En parallèle, l’or continue de reculer (environ -4%) et l’argent perd près de 8% ce lundi, prolongeant une correction spectaculaire engagée en fin de semaine dernière. Depuis jeudi, les deux métaux ont respectivement perdu plus de 15 et 30%, effaçant une partie de la hausse accumulée ces dernières semaines. Ces actifs avaient massivement attiré les investisseurs comme protection contre les tensions géopolitiques, la faiblesse du dollar et la perspective de baisses de taux aux États-Unis.
Le changement de ton observé récemment à Washington explique en partie ce retournement. Le choix de Kevin Warsh pour prendre la tête de la Banque centrale américaine, jugé plus prévisible que d’autres candidats, a été le déclic d’une avalanche de prises de bénéfices, accentuées par les algorithmes de trading.

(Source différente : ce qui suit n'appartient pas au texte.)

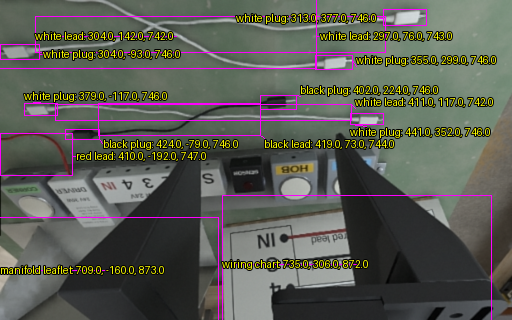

Mais sur le moyen et le long terme, les grandes banques et principaux bureaux d’études continuent de viser de nouveaux records historiques sur les deux métaux précieux. Affaire à suivre !
Enfin, ce soir, nous vous présentons notre dossier spécial dédié à la cybersécurité ! Bonne lecture.
Les valeurs : Danone, Nestlé, Eramet, et Séché Environnement
Danone et Nestlé
Les actions de Danone (+4,74%) et de Nestlé (+2,97%) progressent fortement en Bourse après l’annonce de nouveaux seuils de sécurité européens concernant la céréulide, une toxine parfois détectée dans certains laits infantiles. Ces dernières semaines, les deux groupes avaient été pénalisés par des rappels de produits liés à des soupçons de contamination, ce qui avait inquiété les investisseurs. La céréulide est une toxine produite par une bactérie. Elle peut provoquer des nausées et des vomissements, mais ses effets sont généralement de courte durée et elle ne se développe que lorsque les bactéries sont présentes en grande quantité. Les autorités sanitaires ont donc cherché à définir un seuil plus clair pour garantir la sécurité des nourrissons.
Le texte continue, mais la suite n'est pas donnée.